Жили все в одной комнате – нормальная семья в три- четыре-пять человек, или в двух – но это уж человек семь- восемь. При этом никакого деления на спальни и гостиные, кабинеты и столовые даже в том случае, если семья занимала больше одной комнаты, не бывало – всюду и спали, и ели, и писали статьи “Банкротство империалистической псевдокультуры”…
Посередине комнаты стоял круглый стол на стянутых рамой четырех толстых ножках из грубого квадратного бруса. Стол был раздвижной, два его полукруга перед приходом гостей растягивались на деревянных полозьях, и стол делался овальным, занимая при этом всю комнату, а сидячие места вокруг него образовывались откуда-то извлекаемыми грубыми досками, положенными на кухонные раскоряченные табуретки. Время от времени занозы из досок впивались в натянутые дамскими фигурами трофейные шелка…

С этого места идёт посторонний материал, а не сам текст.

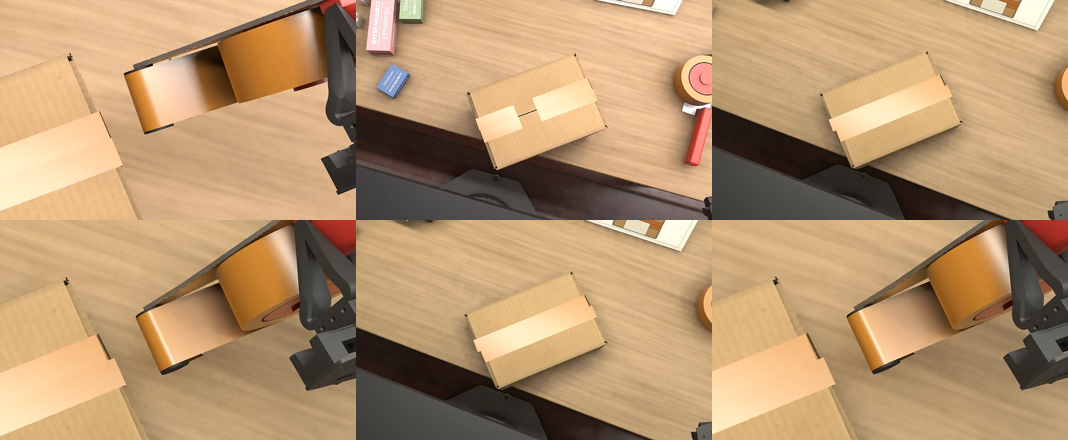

А в обычное время стол был круглый, покрытый так называемой гобеленовой скатертью черно-золотого крупного плетения, изображавшего драконов. Как и большая часть социалистического шика, скатерти эти делались в Восточной Германии. Я любил залезать под стол и долго там сидеть, скрытый гэдээровским “гобеленом”.
Над столом висел оранжевый, желтый или темно-красный абажур, из прозрачного, в одноцветный вафельный рисунок, так называемого парашютного шелка. Абажур наполнял комнату страстным сумраком, никак не гармонировавшим с прочим, совершенно семейным духом жилища.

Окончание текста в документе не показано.